Climate Legislation: Still Breathing?

Since I did a post earlier today indicating the cap-and-trade legislation is unlikely to become law in the near term, it’s only fair that I also do a post on efforts by Senators Kerry, Graham, and Lieberman to resuscitate the legislation. The bill’s prospects are too uncertain to spend too much time on the details. In short, it would include a phased-in approach to regulation, starting with the biggest emitters, such as utilities, combined with a carbon tax on transportation fuels that has been supported by several major oil companies.

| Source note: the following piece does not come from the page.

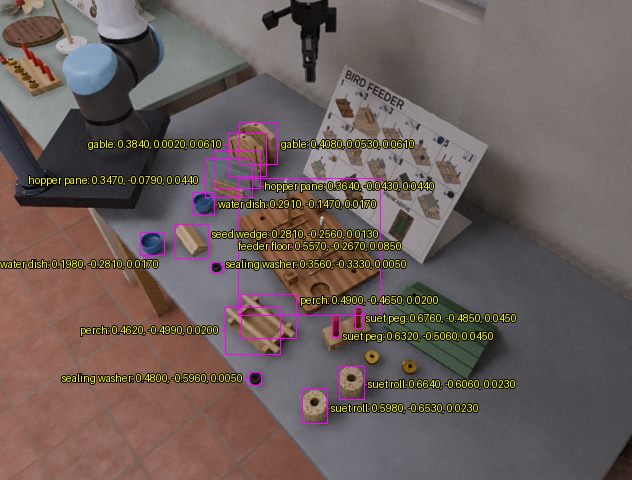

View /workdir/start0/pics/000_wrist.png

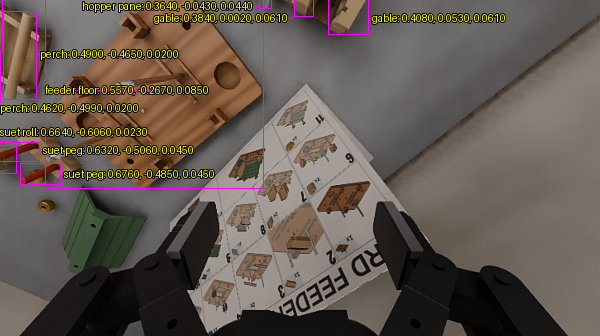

To me, the most notable statements come from Senator Graham, the only Republican in the gang of three. Senator Graham has turned out to be one of the more intriguing and less predictable members of Congress in recent years. This may have its pluses and minuses and I have no idea whether he can bring any GOP support along, but you have to sit up and take notice when a Republican says

Cap and trade as we know it is dead, but the issue of cleaning up the air and energy independence should not die — and you will never have energy independence without pricing carbon.

Of course, he’s right. The sad thing is that the rest of his party has so demonized any and all taxes that no Democrat could possibly say something like this – and many of the distortions in the various bills we’ve seen to date have resulted from strenuous efforts to avoid having consumers see any price signals about the cost of carbon emissions.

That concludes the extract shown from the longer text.